Una veintena de pequeñas habitaciones individuales comunicaban con aquel patio. La mayoría preservaban su intimidad con gruesas cortinas de lienzo. De algunas llegaba la música de una tañedora de kuitra, una especie de laúd de sonido gangoso y seco. Junto a la puerta de cada una había una pileta de mármol con agua para hacer abluciones rituales. A eso se dedicaba la casa de Aquilah. En ella, los hombres ricos de Bagdad se podían reunir en un ambiente agradable para hacer sus negocios. Y también, si así lo deseaban, podían contraer matrimonios de tiempo limitado. La fórmula era una especie de contrato de boda abreviado. El precio del servicio era la dote simbólica que aseguraba la rectitud de la dama durante el tiempo del matrimonio, que podía durar apenas una hora, el tiempo justo para la consumación.

Aquilah los llevó por un pasillo muy estrecho hasta una habitación cerrada por una puerta de madera. Su interior era un cubo sin ventanas, con sólo una estera de paja colgada de la pared del fondo. Ella se quedó en el umbral mientras sus invitados pasaban.

Yahiz miró atónito el cuarto vacío, intentando entender por qué estaban allí.

—Gracias, Aquilah —dijo Sindbad—. Aprecio tu hospitalidad. Ahora debes dejarnos.

La mujer cerró la puerta y se oyó el sonido del pestillo.

—Parece que eres un personaje privilegiado en esta casa —comentó Yahiz, no sin ironía.

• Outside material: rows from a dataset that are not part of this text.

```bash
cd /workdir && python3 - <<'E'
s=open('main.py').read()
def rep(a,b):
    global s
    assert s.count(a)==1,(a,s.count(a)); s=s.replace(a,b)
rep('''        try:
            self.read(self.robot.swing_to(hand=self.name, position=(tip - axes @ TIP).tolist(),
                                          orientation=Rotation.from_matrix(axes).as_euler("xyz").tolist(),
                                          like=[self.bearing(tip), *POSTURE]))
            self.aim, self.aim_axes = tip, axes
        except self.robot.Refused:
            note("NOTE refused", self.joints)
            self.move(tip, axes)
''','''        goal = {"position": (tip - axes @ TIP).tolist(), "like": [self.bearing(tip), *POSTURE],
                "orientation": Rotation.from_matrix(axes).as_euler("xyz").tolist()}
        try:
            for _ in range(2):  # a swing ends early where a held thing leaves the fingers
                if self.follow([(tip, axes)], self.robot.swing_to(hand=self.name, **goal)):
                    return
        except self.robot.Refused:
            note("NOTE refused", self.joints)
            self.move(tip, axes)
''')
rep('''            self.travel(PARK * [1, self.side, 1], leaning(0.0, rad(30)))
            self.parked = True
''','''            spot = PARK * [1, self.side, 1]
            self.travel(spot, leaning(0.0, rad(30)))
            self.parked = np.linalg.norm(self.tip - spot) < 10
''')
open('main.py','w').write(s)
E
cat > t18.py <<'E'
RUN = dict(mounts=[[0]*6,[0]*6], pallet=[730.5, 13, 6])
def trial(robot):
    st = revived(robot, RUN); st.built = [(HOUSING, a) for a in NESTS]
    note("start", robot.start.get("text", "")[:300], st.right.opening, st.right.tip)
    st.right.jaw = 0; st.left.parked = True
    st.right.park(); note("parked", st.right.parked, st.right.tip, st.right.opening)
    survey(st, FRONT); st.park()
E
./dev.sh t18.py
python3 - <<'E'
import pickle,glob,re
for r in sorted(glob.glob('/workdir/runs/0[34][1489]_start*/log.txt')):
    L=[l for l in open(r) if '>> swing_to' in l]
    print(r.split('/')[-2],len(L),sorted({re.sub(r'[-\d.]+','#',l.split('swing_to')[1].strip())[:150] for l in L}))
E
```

—Me paso la vida en el mar, ¿crees que tengo tiempo para cortejar a una mujer? Pero dejemos eso, ahora debemos apresurarnos. Venid detrás de mí.

Se acercó a la pared opuesta a la puerta y apartó la estera, descubriendo un pasadizo oculto que continuaba con una estrecha escalera de caracol.

—Creo que nos debes una explicación, capitán —dijo Yahiz—. ¿Qué es esto?

—Aquilah utiliza esta escalera para facilitar la salida discreta de algunos clientes. Por debajo desemboca en un pasadizo que lleva a otro edificio. Pero por arriba…

Treparon por los húmedos escalones de piedra. Sindbad llegó al final y empujó una trampilla sobre su cabeza. Salió por ella y sus dos compañeros lo siguieron. Con medio cuerpo aún dentro del hueco, Yahiz lanzó una mirada a su alrededor. Estaban en el antepecho de la gran muralla interior. Era como una amplia calzada de ladrillo que recorría todo el perímetro con una anchura que permitía a varios hombres recorrerla a caballo. Las torres de vigilancia se elevaban a lo lejos a gran altura, silueteadas de rojo por el sol poniente y arrojando largas sombras.

Sindbad corrió hasta las almenas y les hizo una señal para que fueran con él.

—¿No crees que podrían vernos desde las torres, capitán? —preguntó Radi.

—La muralla es demasiado grande para tenerla toda vigilada en tiempo de paz. No te preocupes por eso: las sombras son nuestras aliadas. Ahora, mirad los dos hacia fuera.

Yahiz apenas asomó la nariz por encima del muro y lanzó una exclamación de sorpresa:

—¡Es el barco del djinn! ¡Lo has encontrado, capitán!

A no mucha distancia, remontando la corriente del Tigris, había una curva con un remanso. Sindbad la conocía bien; algunos pescadores solían ir allí para ahorrarse el arancel del puerto. La nave de metal estaba atracada en ese meandro, tal y como había adivinado.

Radi se asomó también y entornó los ojos con odio.

—En ese barco está el hombre que asesinó a mi hermano —dijo entre dientes.

Sindbad lo obligó a volverse y a mirarle.

—Sí, pero si te he traído conmigo es porque a partir de ahora vas a hacer las cosas a mi modo. Solucionaremos este asunto juntos. ¿Está claro?

—Sí, capitán —dijo el muchacho bajando los ojos—. Será como tú dices.

—Muy bien, lo primero es encontrar la casa de esa mujer.